Récemment certaines CPAM dont celle du 93 ont décidé d’agir à ce niveau en rappelant les règles de tarification et en :

·      Refusant les majorations CRN et CRD pour les actes non régulés, c’est-à-dire la majorité des actes pratiqués à ces horaires en MMG (CRN : majoration spécifique de nuit 20h00 à 0h00/06h00 à 08h00 en cas de consultation au cabinet, permanence des soins dans le cadre de la régulation et CRD : majoration spécifique de dimanche et jours fériés en cas de consultation au cabinet, permanence des soins dans le cadre de la régulation). Des notifications conséquentes d’indus (> 50 000€) ont été adressées aux médecins,

·      Refusant également les majorations N et F lorsque la notion d’urgence n’était pas établie (sur quels critères ?), sauf qu’en recevant directement un patient en MMG, sans régulation préalable, le médecin ne peut savoir si l’acte était urgent qu’après l’avoir reçu et examiné !

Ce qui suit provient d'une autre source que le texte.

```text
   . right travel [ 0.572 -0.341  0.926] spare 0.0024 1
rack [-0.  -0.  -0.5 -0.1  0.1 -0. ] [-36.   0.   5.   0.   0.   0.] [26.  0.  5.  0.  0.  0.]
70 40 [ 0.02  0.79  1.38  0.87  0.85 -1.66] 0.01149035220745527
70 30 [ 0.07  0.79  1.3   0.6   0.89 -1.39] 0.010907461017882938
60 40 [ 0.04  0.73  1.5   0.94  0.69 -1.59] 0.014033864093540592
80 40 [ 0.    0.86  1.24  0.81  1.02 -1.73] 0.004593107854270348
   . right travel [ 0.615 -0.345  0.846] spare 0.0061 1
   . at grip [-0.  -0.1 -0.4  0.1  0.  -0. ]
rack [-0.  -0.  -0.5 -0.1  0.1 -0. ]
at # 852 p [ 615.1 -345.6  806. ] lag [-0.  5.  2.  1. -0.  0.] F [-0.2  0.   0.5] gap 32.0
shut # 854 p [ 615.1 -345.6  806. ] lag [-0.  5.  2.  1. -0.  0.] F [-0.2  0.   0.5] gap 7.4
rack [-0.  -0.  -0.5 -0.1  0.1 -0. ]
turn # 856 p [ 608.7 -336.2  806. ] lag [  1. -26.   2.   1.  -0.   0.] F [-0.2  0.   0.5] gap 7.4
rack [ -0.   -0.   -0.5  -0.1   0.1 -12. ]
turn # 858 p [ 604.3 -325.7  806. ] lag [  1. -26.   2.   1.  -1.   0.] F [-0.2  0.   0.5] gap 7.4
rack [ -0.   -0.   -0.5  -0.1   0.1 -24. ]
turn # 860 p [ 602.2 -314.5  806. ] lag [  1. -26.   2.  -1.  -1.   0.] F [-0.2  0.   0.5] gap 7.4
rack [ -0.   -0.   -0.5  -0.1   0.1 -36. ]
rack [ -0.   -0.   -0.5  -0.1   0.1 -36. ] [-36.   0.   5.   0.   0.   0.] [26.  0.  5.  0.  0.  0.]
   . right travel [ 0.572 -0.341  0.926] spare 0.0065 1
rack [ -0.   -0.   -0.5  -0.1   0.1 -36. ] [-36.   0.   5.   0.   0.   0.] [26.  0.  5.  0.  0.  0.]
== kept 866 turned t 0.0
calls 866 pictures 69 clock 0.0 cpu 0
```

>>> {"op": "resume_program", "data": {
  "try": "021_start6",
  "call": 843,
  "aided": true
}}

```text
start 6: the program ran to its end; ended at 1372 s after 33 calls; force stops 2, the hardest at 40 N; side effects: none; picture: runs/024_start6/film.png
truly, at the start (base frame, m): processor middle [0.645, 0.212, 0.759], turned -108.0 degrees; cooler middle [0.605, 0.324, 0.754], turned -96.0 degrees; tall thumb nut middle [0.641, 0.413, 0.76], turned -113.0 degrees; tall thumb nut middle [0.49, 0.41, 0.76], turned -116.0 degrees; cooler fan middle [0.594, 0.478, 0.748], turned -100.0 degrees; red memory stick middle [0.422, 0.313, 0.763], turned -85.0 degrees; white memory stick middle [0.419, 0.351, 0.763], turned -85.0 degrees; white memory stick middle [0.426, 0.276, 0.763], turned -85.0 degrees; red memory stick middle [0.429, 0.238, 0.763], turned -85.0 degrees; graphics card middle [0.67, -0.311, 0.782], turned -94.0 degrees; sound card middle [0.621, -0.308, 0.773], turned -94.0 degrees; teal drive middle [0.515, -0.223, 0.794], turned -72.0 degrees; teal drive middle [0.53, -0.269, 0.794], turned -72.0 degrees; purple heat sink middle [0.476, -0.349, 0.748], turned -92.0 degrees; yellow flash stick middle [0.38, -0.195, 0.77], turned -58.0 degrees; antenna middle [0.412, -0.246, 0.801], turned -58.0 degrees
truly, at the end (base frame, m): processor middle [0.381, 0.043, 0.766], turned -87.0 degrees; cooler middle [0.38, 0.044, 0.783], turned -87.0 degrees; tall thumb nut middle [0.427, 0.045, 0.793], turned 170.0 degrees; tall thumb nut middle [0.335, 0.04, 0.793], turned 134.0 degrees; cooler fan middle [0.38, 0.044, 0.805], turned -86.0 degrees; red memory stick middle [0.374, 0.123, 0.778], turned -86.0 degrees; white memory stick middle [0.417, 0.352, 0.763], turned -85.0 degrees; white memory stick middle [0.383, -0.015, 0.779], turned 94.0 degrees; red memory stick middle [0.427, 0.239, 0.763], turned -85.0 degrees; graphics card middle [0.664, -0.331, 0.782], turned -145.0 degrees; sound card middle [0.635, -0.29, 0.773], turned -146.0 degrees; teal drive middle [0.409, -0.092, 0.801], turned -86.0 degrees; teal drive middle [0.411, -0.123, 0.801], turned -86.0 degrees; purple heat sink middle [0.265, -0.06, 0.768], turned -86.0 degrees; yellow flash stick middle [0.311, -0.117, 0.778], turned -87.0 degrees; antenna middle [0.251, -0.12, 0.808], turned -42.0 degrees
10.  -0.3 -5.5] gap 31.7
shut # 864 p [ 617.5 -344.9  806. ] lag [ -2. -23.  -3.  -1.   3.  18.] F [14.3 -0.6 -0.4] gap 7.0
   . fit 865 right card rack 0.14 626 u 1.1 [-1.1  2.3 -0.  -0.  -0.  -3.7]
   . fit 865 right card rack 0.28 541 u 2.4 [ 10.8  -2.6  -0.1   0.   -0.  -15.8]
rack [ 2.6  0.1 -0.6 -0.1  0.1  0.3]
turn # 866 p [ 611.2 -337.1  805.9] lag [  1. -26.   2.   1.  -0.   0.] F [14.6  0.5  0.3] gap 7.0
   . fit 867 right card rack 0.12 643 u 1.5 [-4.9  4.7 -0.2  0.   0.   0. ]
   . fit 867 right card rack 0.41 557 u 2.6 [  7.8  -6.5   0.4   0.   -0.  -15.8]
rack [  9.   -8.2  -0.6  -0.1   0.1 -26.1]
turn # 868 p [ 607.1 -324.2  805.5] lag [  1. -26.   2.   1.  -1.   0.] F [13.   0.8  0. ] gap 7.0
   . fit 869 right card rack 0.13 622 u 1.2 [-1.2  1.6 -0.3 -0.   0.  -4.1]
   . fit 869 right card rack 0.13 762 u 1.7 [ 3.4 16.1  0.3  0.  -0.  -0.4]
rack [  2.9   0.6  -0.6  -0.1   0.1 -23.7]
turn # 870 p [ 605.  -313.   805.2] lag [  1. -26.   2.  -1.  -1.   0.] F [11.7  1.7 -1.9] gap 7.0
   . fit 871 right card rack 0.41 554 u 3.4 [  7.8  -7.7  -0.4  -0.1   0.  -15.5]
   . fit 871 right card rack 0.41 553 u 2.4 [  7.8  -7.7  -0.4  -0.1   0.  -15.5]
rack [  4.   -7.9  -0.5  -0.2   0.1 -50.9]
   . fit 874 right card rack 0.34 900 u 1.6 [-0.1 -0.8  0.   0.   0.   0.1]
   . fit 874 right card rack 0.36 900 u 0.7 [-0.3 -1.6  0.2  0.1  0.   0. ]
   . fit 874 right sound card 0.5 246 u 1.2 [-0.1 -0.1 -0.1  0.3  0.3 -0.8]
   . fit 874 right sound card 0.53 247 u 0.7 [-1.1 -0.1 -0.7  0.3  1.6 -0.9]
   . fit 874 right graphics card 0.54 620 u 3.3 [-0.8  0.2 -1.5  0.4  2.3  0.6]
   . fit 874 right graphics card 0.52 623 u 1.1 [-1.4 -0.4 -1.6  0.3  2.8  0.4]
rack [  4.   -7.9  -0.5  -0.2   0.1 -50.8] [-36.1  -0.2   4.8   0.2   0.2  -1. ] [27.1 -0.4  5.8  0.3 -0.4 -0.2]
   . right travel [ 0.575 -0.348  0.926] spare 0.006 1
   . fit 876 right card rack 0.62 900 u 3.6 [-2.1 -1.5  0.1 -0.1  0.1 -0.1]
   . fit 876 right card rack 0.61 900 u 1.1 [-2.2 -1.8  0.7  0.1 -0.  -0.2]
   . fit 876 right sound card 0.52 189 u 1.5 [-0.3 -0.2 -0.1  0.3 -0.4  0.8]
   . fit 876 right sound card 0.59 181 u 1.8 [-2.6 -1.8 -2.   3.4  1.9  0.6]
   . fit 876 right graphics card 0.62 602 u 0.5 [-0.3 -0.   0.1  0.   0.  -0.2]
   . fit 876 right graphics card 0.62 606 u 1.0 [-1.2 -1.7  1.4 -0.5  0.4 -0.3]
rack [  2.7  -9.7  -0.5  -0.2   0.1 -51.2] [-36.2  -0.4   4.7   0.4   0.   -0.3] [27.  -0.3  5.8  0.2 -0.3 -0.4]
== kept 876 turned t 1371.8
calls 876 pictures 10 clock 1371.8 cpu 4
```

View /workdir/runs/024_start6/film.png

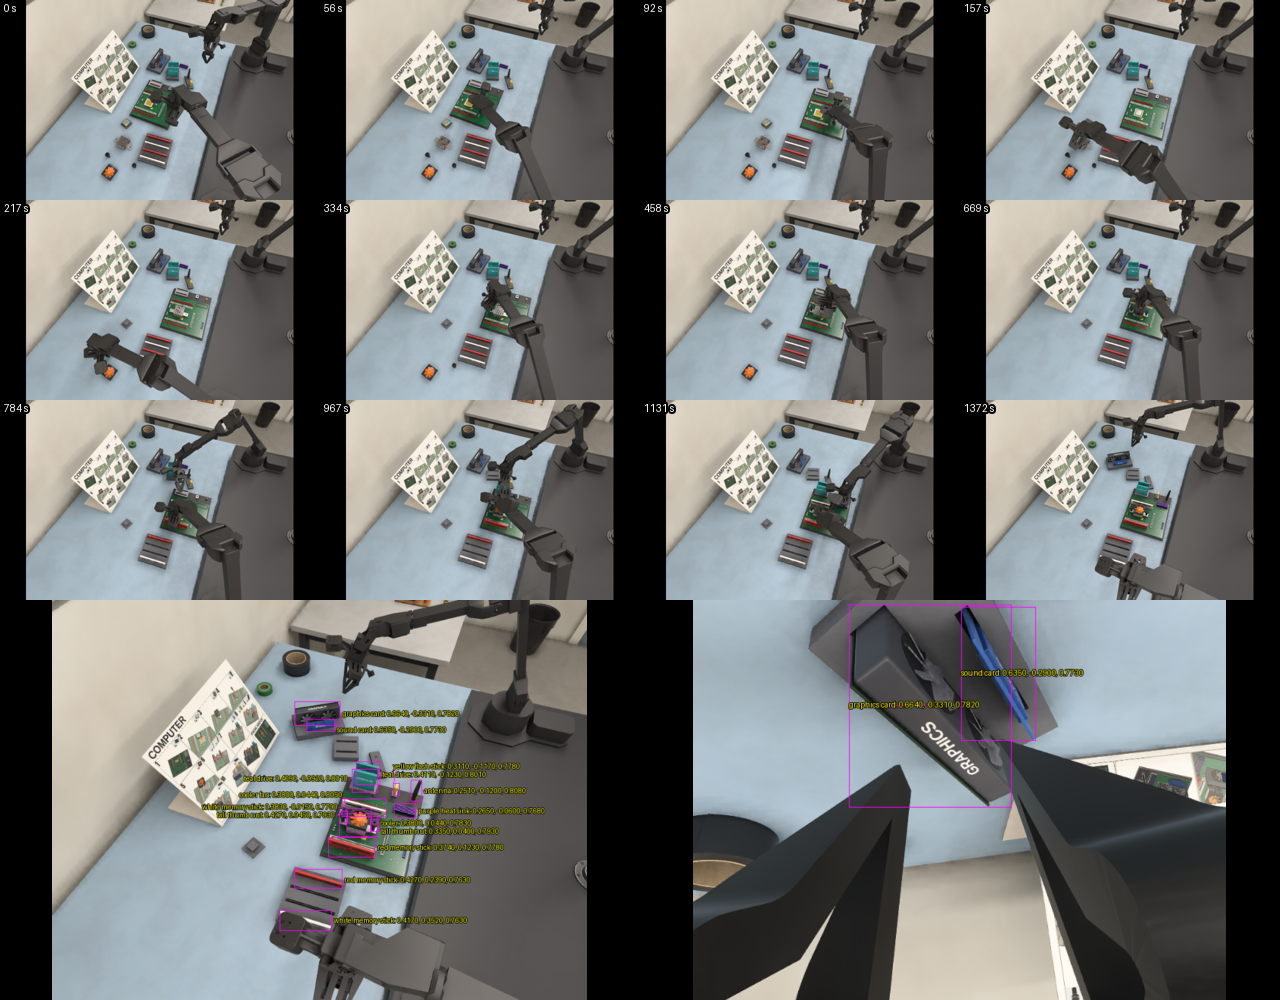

Cette situation ne peut perdurer avec des médecins acceptant de travailler les jours fériés et la nuit et qui seraient rémunérés au tarif de la journée au risque de ne plus avoir du tout de volontaire !

Un préavis de grève générale et illimitée des 9 MMG de Seine-Saint-Denis à compter du 10 juin 2024 à 20h00, a été déposé le 4 juin à l’ARS. La CJ de la FMF comprend et soutient ce mouvement.

Et la nouvelle convention qui vient d’être signée risque de renforcer le mouvement : En effet, aux horaires de la PDSA, la tarification prévue est :

·      Actes effectués par le médecin de garde sur régulation, les majorations habituelles CRN et CRD s’appliquent,

·      Actes effectués par un autre médecin (dont le médecin traitant) sur régulation : les majorations régulées s’appliquent aussi (plus de la nouvelle convention),

·      Actes effectués par le médecin de garde sans régulation : disparition du F, remplacé par 5 euros en consultation et 6,50 € en visite (je rappelle que le F était côté 19,06 € par la convention 2016; il  s’agit donc là non d’une « revalorisation » mais d’une «  RÉGRESSION » de 74% pour les consultations et de 66% pour les visites à domicile !) Je rappelle ici qu’un salarié travaillant un jour férié bénéficie d’une majoration de son salaire de 100%.

·      Actes effectués par un autre médecin (dont le médecin traitant) sans régulation : le F ne peut s’appliquer que dans le cadre strict d’une « suspicion d’urgence vitale ».

 

On voit là les limites à vouloir à la fois satisfaire les patients et leurs associations, Bercy, l’assurance maladie qui doit équilibrer les finances et les médecins à qui il est imposé des conditions de travail qu’aucun salarié ne pourrait accepter. On voit également là l’estime et le respect accordés à la médecine libérale à qui il est demandée d’être « partenaire » avec l’assurance maladie !

Il paraît donc évident qu’en l’absence d’une régulation stricte à l’accès en MMG les médecins vont se dégager massivement de la PDSA.